New Study Underscores Increased Dangers of Certain Diabetes Treatments
Statement of Dr. Sidney Wolfe, Director of Public Citizen’s Health Research Group
The brilliantly designed and carried out study by Drs. Alexandra Butler and Peter Butler of the University of California-Los Angeles (UCLA), and their colleagues at UCLA and the University of Florida, published today online in the journal “Diabetes,” provides evidence of increased precancerous changes such as dysplasia in the pancreata (pancreases) of diabetic patients using GLP-1-mimicking (incretin) diabetes drugs such as Byetta (exenatide), Victoza (liraglutide) and Januvia (sitagliptin), compared to pancreata from diabetics not using these drugs or those from non-diabetics.
These findings are in accord with the rapidly increasing number of reports to the U.S. Food and Drug Administration (FDA) of pancreatic cancer in patients using these drugs compared with diabetics using other drugs for diabetes.
In the two and a half years between January 1, 2010, and June 30, 2012, according to IMS prescribing data from the U.S., more than 35 million prescriptions were filled for one of the most commonly prescribed diabetes drugs, glipizide. The sum of prescriptions for the three most commonly prescribed incretin drugs, Byetta, Victoza and Januvia, during this same time interval was 33 million prescriptions.
We looked at reports in the FDA’s electronic adverse reaction database (AERS) of pancreatic tumors, almost all being cancer of the pancreas, in patients in whom these three drugs were listed as the primary suspect drug for the tumors. There were a total of 292 reports of pancreatic tumors between January 1, 2010, and June 30, 2012, for these three incretin drugs, but only one report for glipizide, an older diabetes drug not in this family. For some of the drugs, especially Victoza, these reports came from other countries as well as the U.S.
For a large number of these reports, incidents to the FDA in 2010 or 2011, we examined the full MedWatch forms containing details of each reported cancer case, which we obtained by a Freedom of Information request to the FDA. In the vast majority of these cases, the narrative for each case did not list any other possible causes of pancreatic cancers such as a history of heavy alcohol intake or smoking.
During the last six months for which AERS data are available, there was a substantial increase in reports of pancreatic cancer for these three drugs, out of proportion to the increase in U.S. prescribing for the drugs during that interval.
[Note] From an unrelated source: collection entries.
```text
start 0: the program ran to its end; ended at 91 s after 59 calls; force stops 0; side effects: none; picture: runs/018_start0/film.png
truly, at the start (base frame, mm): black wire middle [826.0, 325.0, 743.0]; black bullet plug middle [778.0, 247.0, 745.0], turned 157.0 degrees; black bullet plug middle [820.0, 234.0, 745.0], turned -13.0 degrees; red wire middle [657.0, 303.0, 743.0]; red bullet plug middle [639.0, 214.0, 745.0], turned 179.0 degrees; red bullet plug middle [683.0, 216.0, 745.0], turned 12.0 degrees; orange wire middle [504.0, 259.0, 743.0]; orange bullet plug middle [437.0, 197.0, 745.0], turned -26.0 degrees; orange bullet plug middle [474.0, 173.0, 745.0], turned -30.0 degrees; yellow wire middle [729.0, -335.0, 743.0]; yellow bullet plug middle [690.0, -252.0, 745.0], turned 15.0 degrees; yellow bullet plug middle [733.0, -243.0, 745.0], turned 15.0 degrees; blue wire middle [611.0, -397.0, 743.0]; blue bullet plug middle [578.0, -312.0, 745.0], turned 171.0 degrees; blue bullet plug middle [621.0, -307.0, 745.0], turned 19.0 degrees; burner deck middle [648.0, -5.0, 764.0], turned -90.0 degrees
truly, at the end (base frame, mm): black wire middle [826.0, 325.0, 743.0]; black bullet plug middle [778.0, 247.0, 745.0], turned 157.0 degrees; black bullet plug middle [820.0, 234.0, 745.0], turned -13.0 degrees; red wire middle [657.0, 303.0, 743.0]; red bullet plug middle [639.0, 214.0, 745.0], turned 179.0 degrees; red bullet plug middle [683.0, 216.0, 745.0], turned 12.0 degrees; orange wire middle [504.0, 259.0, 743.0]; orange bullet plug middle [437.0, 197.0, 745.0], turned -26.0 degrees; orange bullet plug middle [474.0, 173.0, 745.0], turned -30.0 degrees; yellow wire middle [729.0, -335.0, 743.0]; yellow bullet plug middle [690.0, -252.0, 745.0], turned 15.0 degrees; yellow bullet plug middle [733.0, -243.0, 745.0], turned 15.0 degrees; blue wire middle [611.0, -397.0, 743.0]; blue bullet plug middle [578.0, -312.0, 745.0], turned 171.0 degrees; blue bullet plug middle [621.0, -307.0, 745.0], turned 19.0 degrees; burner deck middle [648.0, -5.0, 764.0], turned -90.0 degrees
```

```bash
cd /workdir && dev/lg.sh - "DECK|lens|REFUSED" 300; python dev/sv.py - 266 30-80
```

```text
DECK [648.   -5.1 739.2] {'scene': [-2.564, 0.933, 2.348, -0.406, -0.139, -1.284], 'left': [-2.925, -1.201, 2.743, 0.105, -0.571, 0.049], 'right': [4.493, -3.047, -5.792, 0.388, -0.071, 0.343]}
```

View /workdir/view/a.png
Although we have previously petitioned the FDA to ban Victoza (liraglutide) because of concerns about pancreatic disease and thyroid cancer, it is clear that all of the drugs in this family are associated with an increased risk of pancreatic cancer and it is likely that they will all have to be removed from the market. The idea of putting a warning label about pancreatic cancer on drugs that have no unique benefit for diabetics but which have increasing evidence of the risk for pancreatic cancer—instead of banning the drugs altogether—would be an extraordinarily reckless approach for the FDA to initiate.